Analysis by Keith Rankin.
While, for Covid19, India is the big news story this week, there has been a general upsurge in the wider region, with substantial upsurges in Nepal, Bangladesh (which seems to have peaked), and Thailand. Malaysia had many cases around January, and is now facing another resurgence.
Re India, we should note that the outbreak is uneven, with the cities of New Delhi and Mumbai most affected, and, for the rest of India, the south has been more affected than the north. Test positivity rates are lower in India than in South America and in Eastern Europe. New Delhi is unlikely to become as badly affected as, say, Prague in the Czech Republic, or Budapest in Hungary.
Of considerable concern is Myanmar. It’s reported Covid19 case numbers have dropped dramatically since the February 1 coup.
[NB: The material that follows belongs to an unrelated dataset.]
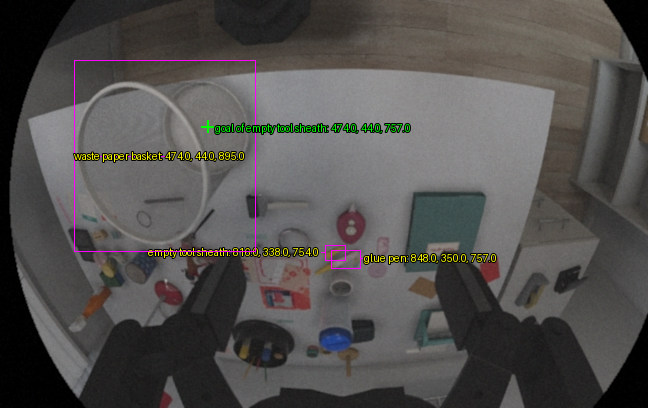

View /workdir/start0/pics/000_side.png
Most likely, but by no means certainly, Covid19 is running rampant through Myanmar right now; it’s just that the military government is ‘too busy’ to test and report for case statistics, let alone help people with it.
However, Covid19 is a disease that is transmitted by travelling populations – especially international travel – and in Myanmar the amount of international and presumably domestic travel will have fallen dramatically. So, maybe an unintended but effective lockdown is in place, and the numbers really have dropped from their pre-coup peaks.
—————–
Islands Compared
On the matter of the role of travel in the spread of Covid19, it is pertinent to note a few island examples. Among the Caribbean islands, the four territories (Aruba, Curaçao, Sint Maarten, Caribbean Netherlands) that belong to the realm of the Netherlands easily have higher death rates than any of the other islands in the Caribbean Sea; death rates comparable to the Netherlands itself, which has so far lost one in 1,000 of its people to Covid19. Most of the politically independent islands in the Caribbean – poorer, but less the playgrounds of Europe – have much lower covid case and death rates than do these islands. This better performance includes most of the islands affiliated to West Indies cricket. Also, interestingly, Netherlands’ former colony on the South American mainland – Suriname – is much less affected by Covid19 than the four island territories which still ‘belong’ to Netherlands (and despite its bordering on Brazil’s Amazon region).
There are other match-ups of interest, in the Indian Ocean. Réunion, part of France and a spectacular place that I visited many years ago, is much worse affected than is independent Mauritius. (The Seychelles, much more dependent on European tourism than Mauritius, falls in between Réunion and Mauritius in its covid impact.)
Between Madagascar and the African mainland lie the Comoros Islands. When they became independent from France, one Island, Mayotte, held out; it remains part of France. Yet Mayotte, with a GDP per capita probably 100 times that of the independent Comoros has Covid19 nearly an order of magnitude worse than its poor neighbour.
Covid19 is a disease most experienced by poor people in rich countries and rich provinces of medium income countries. It is a disease transmitted to poor people by rich people.